Старик безусловно не польстился бы на взятку. В нем еще были живы старые традиции, но со временем подарки или лесть несомненно сделают его сговорчивее и покладистей. Каупервуд уразумел это довольно скоро.
— Хорошо, мистер Чепин, я все понял, — сказал он, вскакивая с места, как только поднялся старик.

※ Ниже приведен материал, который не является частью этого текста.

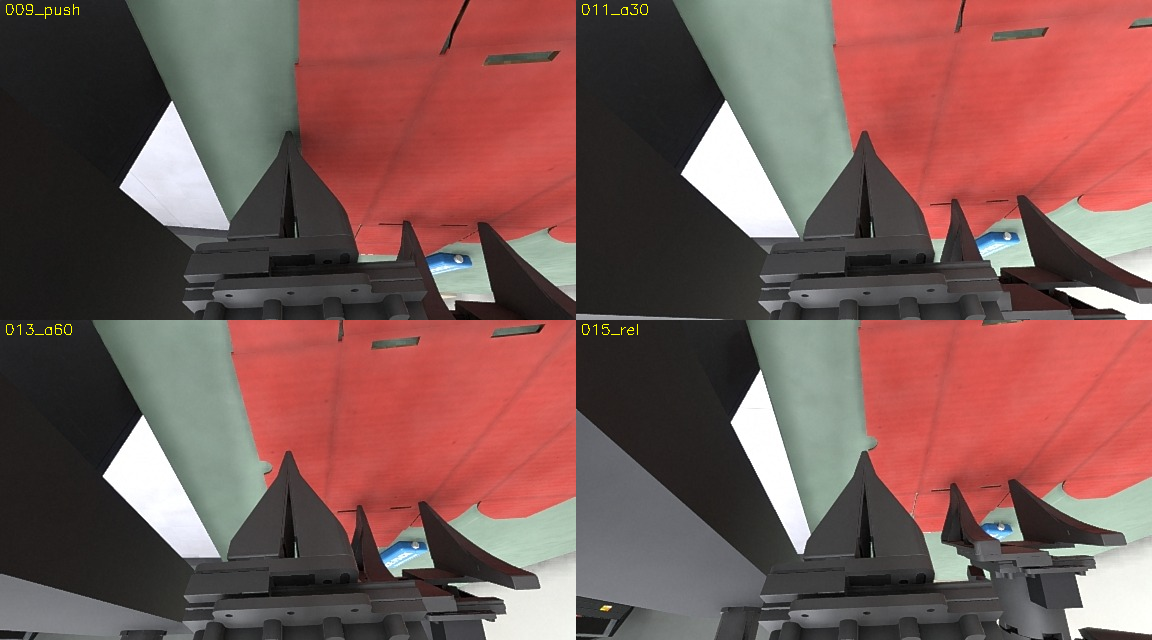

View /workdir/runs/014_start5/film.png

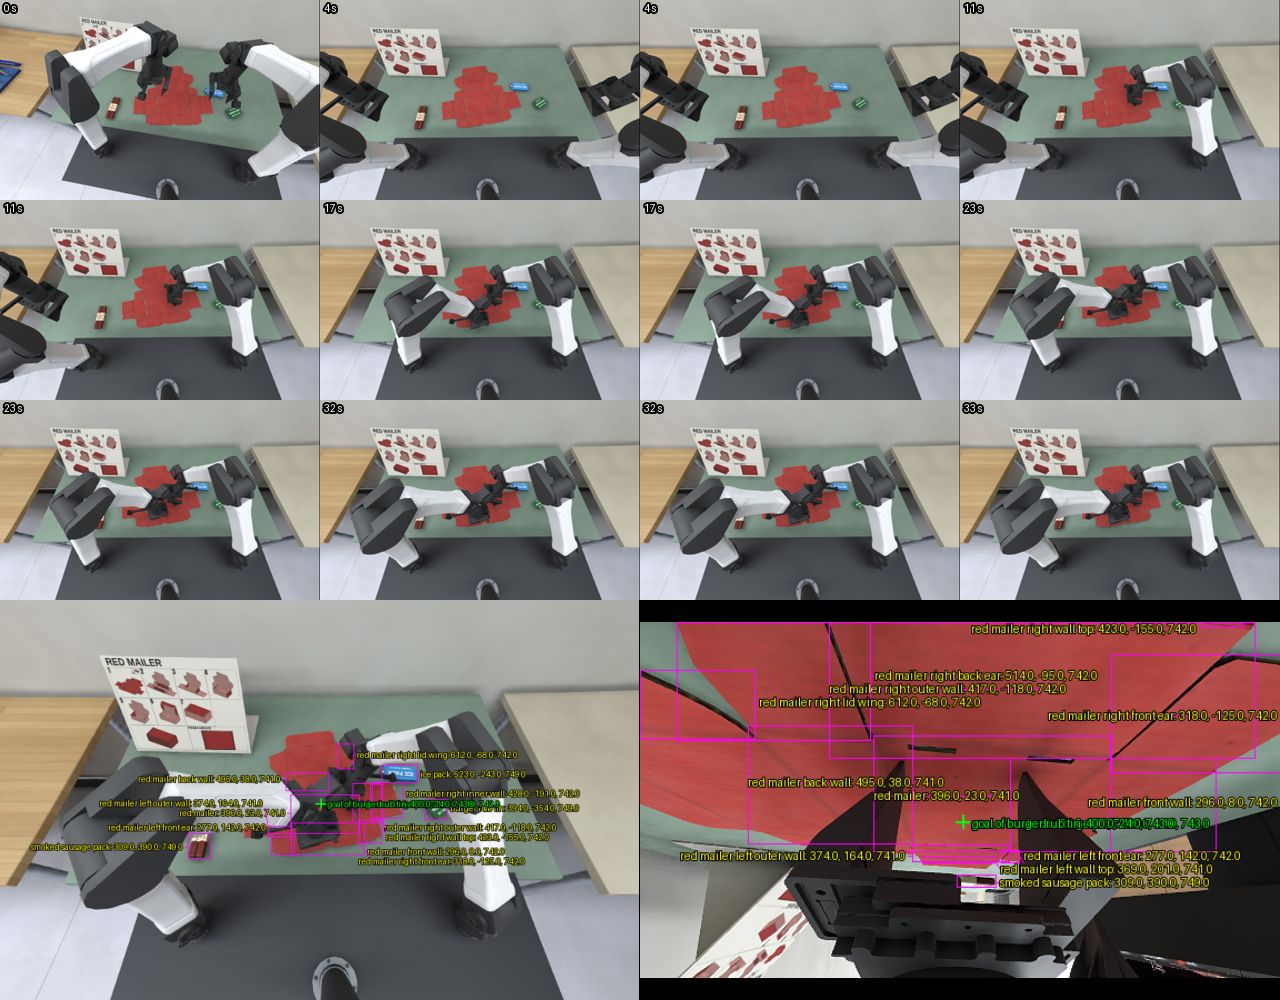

— Когда пробудете здесь две недели, — задумчиво добавил Чепин (он забыл упомянуть об этом раньше), — начальник тюрьмы отведет вам постоянную камеру где-нибудь внизу. К тому времени вам надо будет решить, какой работой вы хотите заняться. Если будете примерно себя вести, то не исключено, что вам предоставят камеру с двориком.
Он вышел, и дверь зловеще замкнулась за ним. Каупервуд остался один, немало огорченный последними словами Чепина. Только две недели — потом его переведут от этого славного старика к другому, неизвестному надзирателю, с которым, возможно, не так-то легко будет поладить.
— Если я вам понадоблюсь — заболеете или еще чего случиться, у нас тут есть особый сигнал. — Чепин вновь приоткрыл дверь. — Вывесьте полотенце на прутьях дверной решетки, только и всего. Я увижу, когда буду проходить, и зайду узнать, что вам нужно.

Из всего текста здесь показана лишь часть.